His love of the game began in the back of a bowling alley in Canada, a love that led to him honing his skills and developing his talents in venues across North America. By then, with his reputation growing and his number of victories increasing, he set his sights on the UK, where the best of the best competed against one another for the sport’s most prestigious titles.
Chief among those titles was of course the World Championship. In 1977, the tournament moved to its new home at The Crucible in Sheffield, where it has been held ever since. This was the start of a new era in the game, one in which players became household names, known for their technical abilities, their magnetic personalities and, on a regular basis, some truly epic matches.

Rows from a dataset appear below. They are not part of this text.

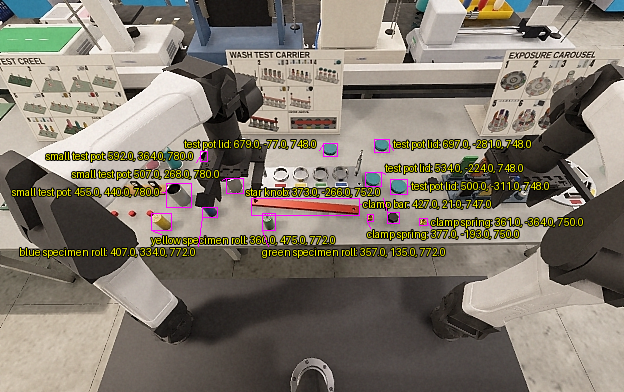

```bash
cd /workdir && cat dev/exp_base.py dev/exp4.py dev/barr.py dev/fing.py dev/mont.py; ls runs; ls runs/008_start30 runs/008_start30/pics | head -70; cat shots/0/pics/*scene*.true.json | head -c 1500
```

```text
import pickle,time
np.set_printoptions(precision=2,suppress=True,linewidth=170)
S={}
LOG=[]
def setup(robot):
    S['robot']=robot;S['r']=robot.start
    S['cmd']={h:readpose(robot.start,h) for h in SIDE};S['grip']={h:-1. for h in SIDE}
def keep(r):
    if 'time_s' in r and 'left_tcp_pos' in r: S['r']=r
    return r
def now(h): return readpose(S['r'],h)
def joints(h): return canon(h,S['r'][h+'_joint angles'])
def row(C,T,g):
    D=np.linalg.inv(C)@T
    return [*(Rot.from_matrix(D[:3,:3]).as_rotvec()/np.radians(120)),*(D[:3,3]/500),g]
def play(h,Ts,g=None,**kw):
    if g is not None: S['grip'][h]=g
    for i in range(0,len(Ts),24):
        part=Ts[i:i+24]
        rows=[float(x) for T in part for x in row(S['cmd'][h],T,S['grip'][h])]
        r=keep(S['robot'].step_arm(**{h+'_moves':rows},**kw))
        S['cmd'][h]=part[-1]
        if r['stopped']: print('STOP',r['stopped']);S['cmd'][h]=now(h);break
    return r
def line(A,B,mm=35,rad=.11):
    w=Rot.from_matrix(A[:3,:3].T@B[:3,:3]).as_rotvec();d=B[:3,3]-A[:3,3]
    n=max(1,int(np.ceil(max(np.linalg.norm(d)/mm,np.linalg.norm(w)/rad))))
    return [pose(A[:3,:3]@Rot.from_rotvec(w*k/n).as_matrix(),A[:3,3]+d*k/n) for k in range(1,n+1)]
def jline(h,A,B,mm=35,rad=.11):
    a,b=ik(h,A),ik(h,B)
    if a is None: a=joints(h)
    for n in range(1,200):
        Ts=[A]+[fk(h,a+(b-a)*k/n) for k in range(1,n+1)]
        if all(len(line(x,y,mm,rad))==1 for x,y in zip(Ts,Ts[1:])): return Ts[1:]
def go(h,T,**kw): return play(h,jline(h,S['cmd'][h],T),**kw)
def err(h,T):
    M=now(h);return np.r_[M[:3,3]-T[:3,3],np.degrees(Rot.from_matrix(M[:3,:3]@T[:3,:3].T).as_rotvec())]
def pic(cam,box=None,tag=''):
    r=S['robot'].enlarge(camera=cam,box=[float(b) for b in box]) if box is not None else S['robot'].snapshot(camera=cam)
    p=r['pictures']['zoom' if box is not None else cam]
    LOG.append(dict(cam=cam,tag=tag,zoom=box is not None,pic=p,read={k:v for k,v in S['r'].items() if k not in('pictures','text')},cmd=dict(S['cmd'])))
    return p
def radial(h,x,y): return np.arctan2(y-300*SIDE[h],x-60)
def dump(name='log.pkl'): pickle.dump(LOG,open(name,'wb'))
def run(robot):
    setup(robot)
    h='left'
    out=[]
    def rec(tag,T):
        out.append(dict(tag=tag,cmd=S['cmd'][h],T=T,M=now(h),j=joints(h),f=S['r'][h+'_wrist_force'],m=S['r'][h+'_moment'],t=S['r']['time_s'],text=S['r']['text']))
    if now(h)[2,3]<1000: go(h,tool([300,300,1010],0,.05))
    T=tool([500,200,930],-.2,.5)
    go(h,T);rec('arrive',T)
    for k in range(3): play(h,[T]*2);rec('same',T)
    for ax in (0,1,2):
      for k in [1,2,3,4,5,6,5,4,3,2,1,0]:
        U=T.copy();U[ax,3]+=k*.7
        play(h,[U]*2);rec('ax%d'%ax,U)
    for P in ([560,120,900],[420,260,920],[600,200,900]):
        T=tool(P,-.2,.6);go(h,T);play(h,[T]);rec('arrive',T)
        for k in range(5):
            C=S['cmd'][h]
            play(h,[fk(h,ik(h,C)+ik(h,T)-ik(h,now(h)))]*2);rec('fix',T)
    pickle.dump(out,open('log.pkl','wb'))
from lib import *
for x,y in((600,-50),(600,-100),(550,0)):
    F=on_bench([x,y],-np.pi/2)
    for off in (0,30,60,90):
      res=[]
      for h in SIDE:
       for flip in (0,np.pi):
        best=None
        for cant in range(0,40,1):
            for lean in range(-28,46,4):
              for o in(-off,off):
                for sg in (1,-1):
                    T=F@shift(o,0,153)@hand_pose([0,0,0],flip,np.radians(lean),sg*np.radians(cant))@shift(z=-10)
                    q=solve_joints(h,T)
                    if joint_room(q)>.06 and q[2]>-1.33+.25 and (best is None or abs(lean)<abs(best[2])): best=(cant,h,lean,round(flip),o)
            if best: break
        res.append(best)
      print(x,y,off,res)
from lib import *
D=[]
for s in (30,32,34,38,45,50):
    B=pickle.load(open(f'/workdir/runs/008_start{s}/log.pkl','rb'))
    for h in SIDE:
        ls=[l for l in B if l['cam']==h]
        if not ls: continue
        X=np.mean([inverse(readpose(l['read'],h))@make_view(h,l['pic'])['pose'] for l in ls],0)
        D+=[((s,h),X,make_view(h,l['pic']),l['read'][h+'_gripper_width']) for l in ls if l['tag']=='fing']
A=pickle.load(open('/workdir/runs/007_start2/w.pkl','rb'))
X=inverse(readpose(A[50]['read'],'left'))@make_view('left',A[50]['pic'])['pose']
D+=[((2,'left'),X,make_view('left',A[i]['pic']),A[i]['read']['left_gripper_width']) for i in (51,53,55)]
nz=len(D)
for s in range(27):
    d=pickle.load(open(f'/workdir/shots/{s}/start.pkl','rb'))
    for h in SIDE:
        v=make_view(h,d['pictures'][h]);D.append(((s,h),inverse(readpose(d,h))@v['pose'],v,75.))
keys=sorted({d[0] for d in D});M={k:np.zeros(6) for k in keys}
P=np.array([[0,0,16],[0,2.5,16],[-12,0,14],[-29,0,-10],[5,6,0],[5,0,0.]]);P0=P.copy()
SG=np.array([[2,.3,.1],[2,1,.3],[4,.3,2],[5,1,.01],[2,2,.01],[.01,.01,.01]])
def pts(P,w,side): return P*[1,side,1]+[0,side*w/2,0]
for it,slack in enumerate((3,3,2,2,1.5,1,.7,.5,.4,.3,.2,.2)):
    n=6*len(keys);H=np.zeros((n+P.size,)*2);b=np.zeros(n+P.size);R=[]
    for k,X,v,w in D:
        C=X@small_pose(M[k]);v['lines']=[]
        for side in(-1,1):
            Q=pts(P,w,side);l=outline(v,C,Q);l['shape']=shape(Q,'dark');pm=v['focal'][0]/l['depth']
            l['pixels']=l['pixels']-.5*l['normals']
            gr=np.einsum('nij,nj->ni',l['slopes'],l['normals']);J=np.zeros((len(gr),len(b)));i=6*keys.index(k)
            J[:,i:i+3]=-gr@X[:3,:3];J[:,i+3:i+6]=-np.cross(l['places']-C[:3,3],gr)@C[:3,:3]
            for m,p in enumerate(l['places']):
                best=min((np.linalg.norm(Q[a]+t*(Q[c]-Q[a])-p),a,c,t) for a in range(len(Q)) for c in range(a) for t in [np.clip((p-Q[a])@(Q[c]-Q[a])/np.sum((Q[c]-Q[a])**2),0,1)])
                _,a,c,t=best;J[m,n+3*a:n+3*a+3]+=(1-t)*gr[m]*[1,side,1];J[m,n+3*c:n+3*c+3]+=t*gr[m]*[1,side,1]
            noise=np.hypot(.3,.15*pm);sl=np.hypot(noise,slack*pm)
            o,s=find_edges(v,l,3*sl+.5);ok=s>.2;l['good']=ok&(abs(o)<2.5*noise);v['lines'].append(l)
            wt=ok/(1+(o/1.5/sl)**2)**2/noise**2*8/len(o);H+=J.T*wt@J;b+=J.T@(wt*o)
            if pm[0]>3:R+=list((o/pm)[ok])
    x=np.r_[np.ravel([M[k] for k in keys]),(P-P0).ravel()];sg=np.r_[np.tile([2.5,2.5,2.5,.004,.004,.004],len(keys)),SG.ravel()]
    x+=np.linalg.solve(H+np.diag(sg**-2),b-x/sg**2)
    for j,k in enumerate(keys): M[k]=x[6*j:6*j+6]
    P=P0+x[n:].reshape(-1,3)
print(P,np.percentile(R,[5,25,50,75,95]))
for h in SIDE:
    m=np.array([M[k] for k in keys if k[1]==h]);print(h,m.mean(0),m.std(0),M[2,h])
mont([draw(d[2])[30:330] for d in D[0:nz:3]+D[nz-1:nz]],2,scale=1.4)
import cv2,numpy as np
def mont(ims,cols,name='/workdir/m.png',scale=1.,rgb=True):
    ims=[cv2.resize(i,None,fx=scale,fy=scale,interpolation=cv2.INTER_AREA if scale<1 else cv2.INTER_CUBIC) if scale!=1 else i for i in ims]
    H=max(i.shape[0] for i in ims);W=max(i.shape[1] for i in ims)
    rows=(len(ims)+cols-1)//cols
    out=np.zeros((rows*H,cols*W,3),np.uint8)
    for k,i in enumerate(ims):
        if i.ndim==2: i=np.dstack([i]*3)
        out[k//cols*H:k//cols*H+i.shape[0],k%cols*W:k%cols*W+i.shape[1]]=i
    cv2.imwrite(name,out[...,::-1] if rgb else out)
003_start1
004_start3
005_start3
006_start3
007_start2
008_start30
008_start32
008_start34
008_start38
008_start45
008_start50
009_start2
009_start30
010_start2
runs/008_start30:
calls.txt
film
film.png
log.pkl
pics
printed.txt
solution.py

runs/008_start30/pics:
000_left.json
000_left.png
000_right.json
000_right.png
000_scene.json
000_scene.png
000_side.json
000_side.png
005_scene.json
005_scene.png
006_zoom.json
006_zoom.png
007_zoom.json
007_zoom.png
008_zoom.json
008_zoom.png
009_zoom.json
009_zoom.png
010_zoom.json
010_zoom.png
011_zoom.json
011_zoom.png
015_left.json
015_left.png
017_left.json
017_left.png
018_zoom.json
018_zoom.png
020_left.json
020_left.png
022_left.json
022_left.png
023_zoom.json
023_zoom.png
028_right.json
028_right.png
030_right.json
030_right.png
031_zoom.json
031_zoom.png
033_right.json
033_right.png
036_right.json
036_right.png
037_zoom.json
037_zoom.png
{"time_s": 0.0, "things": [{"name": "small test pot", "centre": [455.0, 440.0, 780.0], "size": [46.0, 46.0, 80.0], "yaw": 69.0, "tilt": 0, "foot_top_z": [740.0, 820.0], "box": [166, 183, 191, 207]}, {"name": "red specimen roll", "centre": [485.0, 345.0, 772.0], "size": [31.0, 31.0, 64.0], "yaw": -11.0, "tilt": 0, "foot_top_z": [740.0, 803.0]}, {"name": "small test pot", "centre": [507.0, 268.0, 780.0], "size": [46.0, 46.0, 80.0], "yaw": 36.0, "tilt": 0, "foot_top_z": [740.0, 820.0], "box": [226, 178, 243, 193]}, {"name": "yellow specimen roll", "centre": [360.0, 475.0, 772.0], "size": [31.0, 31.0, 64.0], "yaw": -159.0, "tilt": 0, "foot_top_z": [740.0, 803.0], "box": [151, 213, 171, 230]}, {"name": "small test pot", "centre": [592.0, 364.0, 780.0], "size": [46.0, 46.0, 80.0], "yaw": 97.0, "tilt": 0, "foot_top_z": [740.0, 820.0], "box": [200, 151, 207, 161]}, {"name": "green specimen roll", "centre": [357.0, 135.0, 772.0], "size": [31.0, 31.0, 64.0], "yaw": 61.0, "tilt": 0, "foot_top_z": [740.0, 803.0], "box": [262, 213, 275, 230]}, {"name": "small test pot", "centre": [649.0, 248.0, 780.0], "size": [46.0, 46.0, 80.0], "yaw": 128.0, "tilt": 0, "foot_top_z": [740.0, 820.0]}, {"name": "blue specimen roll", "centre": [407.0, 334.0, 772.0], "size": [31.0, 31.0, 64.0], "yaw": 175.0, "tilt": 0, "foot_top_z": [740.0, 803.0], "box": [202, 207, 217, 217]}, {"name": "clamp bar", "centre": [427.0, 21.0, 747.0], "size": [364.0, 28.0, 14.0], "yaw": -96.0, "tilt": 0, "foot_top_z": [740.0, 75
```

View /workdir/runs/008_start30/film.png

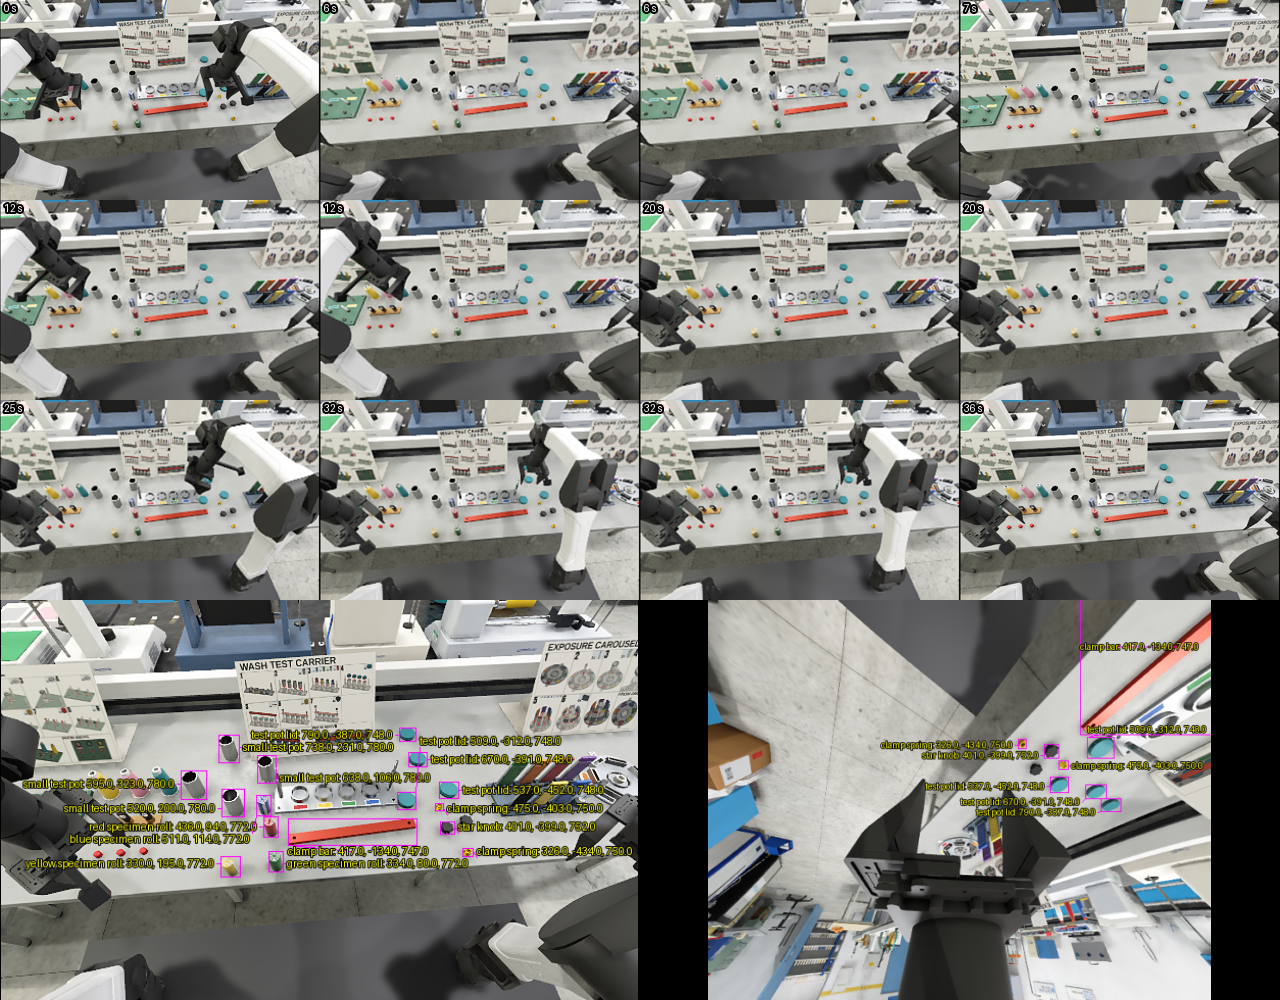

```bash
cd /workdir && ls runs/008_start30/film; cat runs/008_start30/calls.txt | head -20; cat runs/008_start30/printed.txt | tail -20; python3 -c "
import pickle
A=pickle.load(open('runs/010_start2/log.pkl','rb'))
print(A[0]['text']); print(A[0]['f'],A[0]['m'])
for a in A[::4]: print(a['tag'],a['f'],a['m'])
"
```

Cliff was in on this from the beginning. He played in his first World Championship in 1973, and by the time the move to The Crucible came around he was one of the most famous players on the planet. In 1977 and 1983, he fought his way to the final, eventually losing out to John Spencer and Steve Davis. Sandwiched between the two, however, was a breath-taking and unforgettable victory.
The Grinder became the first non-British World Champion in 1980, overcoming the legendary Alex Higgins in a final that was witnessed by millions on live TV. The Hurricane had a four-frame lead at one point, but Cliff fought his way back into the match and eventually won by 18 frames to 16. It had been a long and often tough journey, but he’d made it to the very top of the game.
A big name during the sport’s golden age
More competition wins across the globe would follow, and in 1983 Cliff made snooker history. The so-called ‘Perfect Game’, a maximum 147 break that had never been achieved in a World Championship match, was completed by Cliff in a second-round match against Terry Griffiths. For those who saw it, including famously the players on the other table who stopped mid-game to watch, it was perhaps the most famous snooker moment of the whole era.
Cliff Thorburn has gone on to record some 40 tournament wins, including an impressive 13 Canadian titles, establishing himself as one of the most successful, not to mention popular, players to ever grace the game. A Member of the Order of Canada and a WPSBA member for nearly 50 years, his imprint on this sport is there for all to see.
Cliff is married to his wife Barbara and has two sons, Jamie and Andrew. He’s still involved in the sport, making personal appearances and providing sought-after coaching services to both individuals and groups. And while just about all of the world’s greats from the golden era of snooker can say they played against The Grinder, many of them will tell you they struggled to beat him.